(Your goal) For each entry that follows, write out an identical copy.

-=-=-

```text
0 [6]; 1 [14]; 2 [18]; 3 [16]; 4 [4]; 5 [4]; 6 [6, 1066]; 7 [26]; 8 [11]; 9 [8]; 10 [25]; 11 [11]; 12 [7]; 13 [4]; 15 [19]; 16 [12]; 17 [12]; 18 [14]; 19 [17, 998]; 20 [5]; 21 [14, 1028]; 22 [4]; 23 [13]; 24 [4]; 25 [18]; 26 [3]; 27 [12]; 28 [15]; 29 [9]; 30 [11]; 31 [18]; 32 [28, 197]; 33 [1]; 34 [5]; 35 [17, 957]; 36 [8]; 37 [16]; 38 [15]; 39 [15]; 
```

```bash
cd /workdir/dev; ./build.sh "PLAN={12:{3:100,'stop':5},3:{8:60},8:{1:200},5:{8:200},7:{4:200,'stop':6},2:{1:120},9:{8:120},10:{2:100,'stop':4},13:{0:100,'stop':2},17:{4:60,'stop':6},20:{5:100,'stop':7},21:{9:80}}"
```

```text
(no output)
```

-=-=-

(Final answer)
```text
0 [6]; 1 [14]; 2 [18]; 3 [16]; 4 [4]; 5 [4]; 6 [6, 1066]; 7 [26]; 8 [11]; 9 [8]; 10 [25]; 11 [11]; 12 [7]; 13 [4]; 15 [19]; 16 [12]; 17 [12]; 18 [14]; 19 [17, 998]; 20 [5]; 21 [14, 1028]; 22 [4]; 23 [13]; 24 [4]; 25 [18]; 26 [3]; 27 [12]; 28 [15]; 29 [9]; 30 [11]; 31 [18]; 32 [28, 197]; 33 [1]; 34 [5]; 35 [17, 957]; 36 [8]; 37 [16]; 38 [15]; 39 [15]; 
```

```bash
cd /workdir/dev; ./build.sh "PLAN={12:{3:100,'stop':5},3:{8:60},8:{1:200},5:{8:200},7:{4:200,'stop':6},2:{1:120},9:{8:120},10:{2:100,'stop':4},13:{0:100,'stop':2},17:{4:60,'stop':6},20:{5:100,'stop':7},21:{9:80}}"
```

```text
(no output)
```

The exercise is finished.